U.S. Senator 'livid' about Apple's U.S. tax dealingsWhen asked about Apple's supposed "sidestepping" of U.S. tax laws, Senator Tom Colburn (R-Okla.) said that he was "livid about that" and used the company as an example of why the country needs tax reform.
During a Tuesday interview on MSNBC's "Morning Joe," Sen. Coburn aired his feelings regarding Apple's use of offshore holdings to avoid paying high tax rates in countries like the U.S. and England, reports Business Insider.
The senator said that he was "livid" about the situation, referring to a New York Times piece that claims Apple uses various tax loopholes to save billions of dollars each year.
"Why should Apple pay at 10 percent and some other company that can't export their technology ... why are they paying 35 percent?" Sen. Coburn said.
According to the Times report, the iPad maker pays a tax rate of only 9.8 percent, though some have questioned the calculations quoted in the piece saying that the results are based on incorrect data. Forbes claims that the Times "compared the profits in 2011 not with the taxes paid on profits from 2011. It has compared profits in 2011 with the taxes calculated on the basis of 2010′s profits."
Also critical of the calculations was Fox Business which said "the Times likely used a lower effective rate for Apple versus what the rate really is, which makes the story sound more shocking than it is."
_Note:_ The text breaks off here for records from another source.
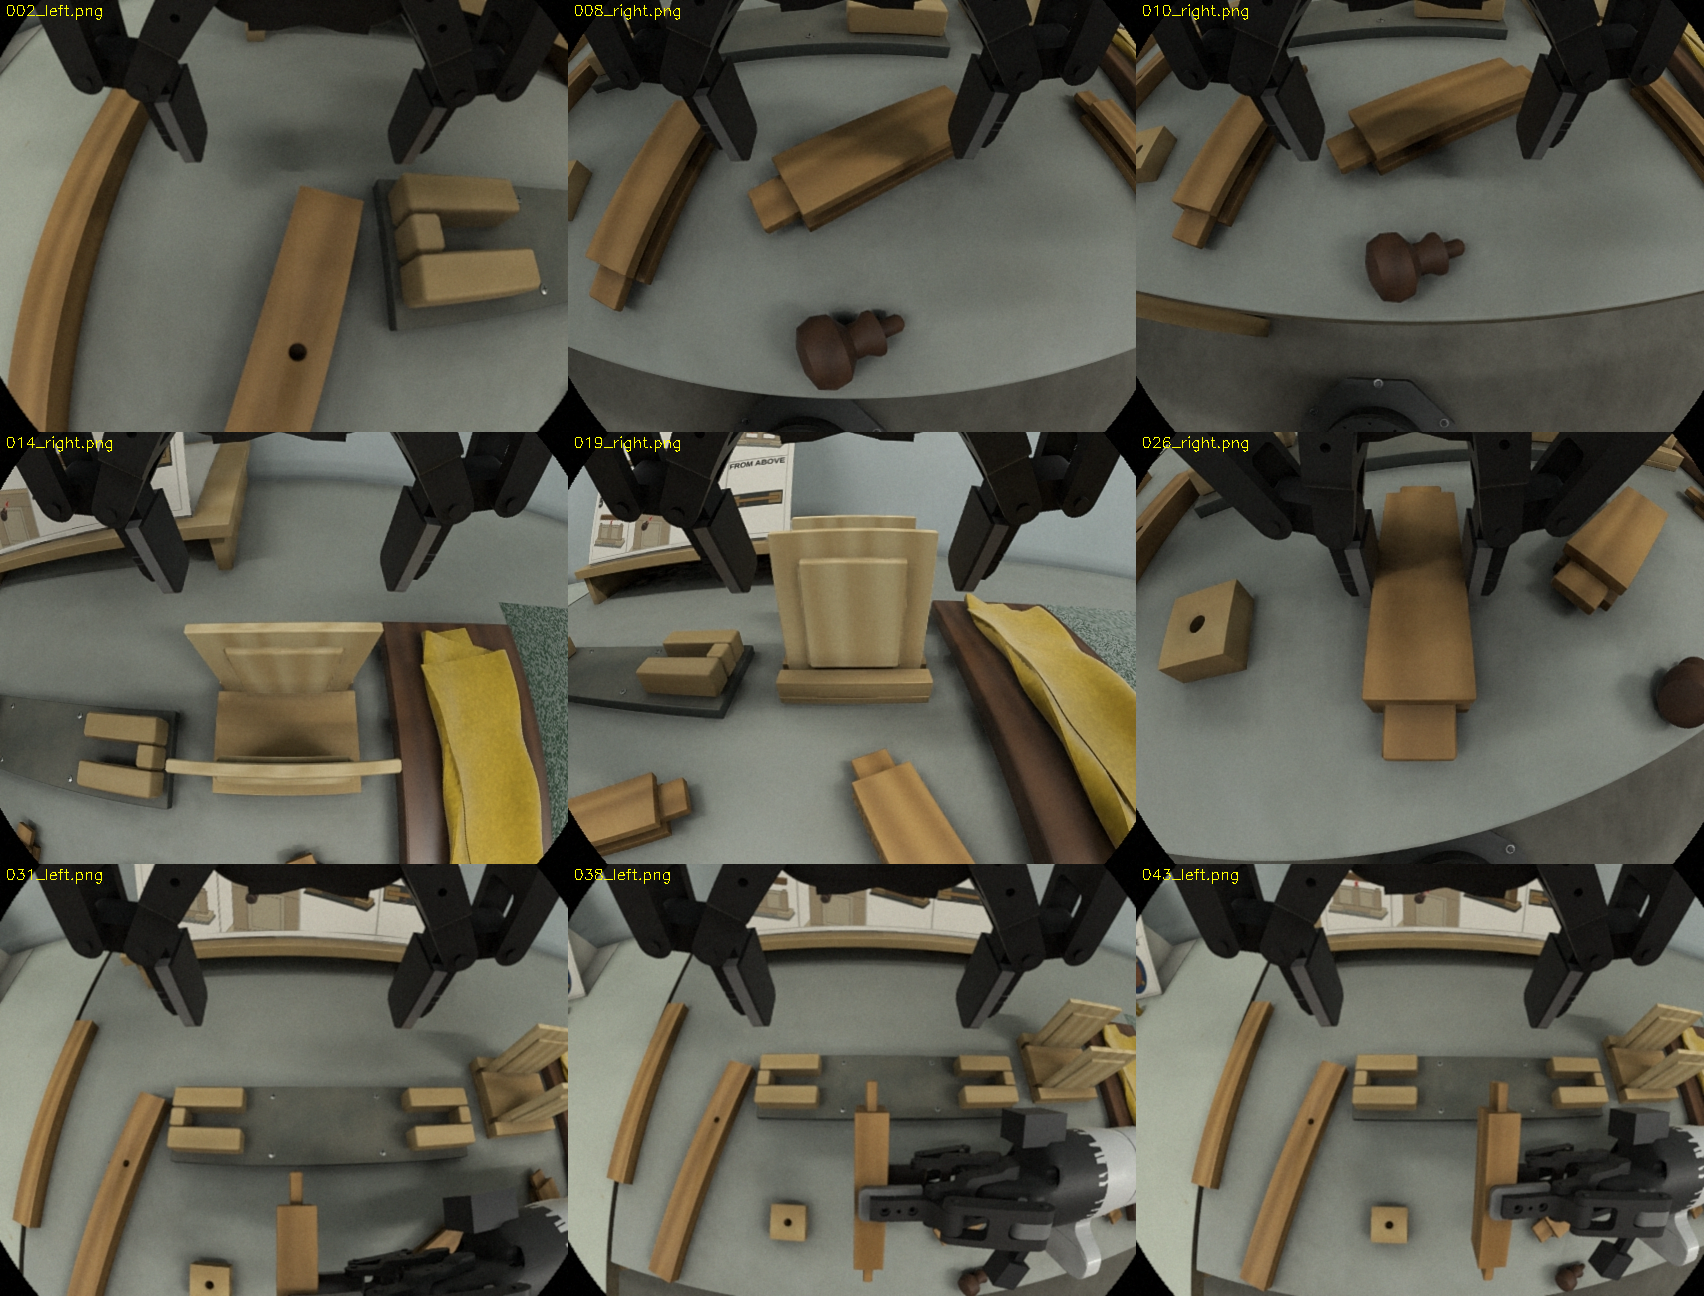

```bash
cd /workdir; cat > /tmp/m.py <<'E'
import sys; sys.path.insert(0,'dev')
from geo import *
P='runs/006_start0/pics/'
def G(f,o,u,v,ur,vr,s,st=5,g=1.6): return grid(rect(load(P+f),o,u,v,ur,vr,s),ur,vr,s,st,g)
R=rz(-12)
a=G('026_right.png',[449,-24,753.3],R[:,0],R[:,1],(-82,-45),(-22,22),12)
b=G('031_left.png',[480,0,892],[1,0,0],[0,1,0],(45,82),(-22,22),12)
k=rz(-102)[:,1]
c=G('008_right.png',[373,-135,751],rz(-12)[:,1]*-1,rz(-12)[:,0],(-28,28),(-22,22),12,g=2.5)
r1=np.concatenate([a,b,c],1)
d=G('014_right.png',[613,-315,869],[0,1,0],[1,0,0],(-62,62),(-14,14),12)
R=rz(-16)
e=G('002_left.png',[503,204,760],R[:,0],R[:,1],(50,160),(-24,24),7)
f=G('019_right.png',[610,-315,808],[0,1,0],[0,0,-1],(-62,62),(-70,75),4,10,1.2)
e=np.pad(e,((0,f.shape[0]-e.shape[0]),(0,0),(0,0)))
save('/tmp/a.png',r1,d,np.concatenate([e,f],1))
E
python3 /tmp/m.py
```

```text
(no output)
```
In any case, Sen. Coburn used the opportunity to discuss the current tax code situation in America and alludes to a possible probe into the matter noting that he sent a letter to Sen. Carl Levin (D-Mich.) saying "we've gotta look at this."
While Coburn agrees that there should be incentives for multi-national corporations like Apple to invest worldwide profits in domestic enterprise, he wants to close so-called "loopholes" in the current tax code that allow for tax havens. He mentions Apple's use of its Ireland headquarters and a Caribbean-based offshoot to shelter the company from high tax rates.
Morning Joe co-host Mika Brzezinski asked specifically about a repatriation holiday in which large companies can bring capital back into the U.S. with a lower tax rate in return for certain investment promises like job creation, an event that occurred in 2004 with little effect. In response, Sen. Coburn said that he would support such an initiative as long as stricter controls are placed on money movement.
"You can't just do that, you gotta reform the tax code," Sen. Coburn said. "If [the U.S. doesn't] reform [its] corporate tax code We're in a global economy, we're not competetive now, we now have the highest corporate tax in the world and only those that have intellectual property that can move the location of that intellectual property offshore can get [tax rates] down."
Sen. Coburn goes on to say that the U.S. needs to rid its tax code of loopholes that allow the "well endowed" to avoid high rates.
"Let's clean it out," Sen. Coburn said. "Let's make it transparent. And let's make it fair."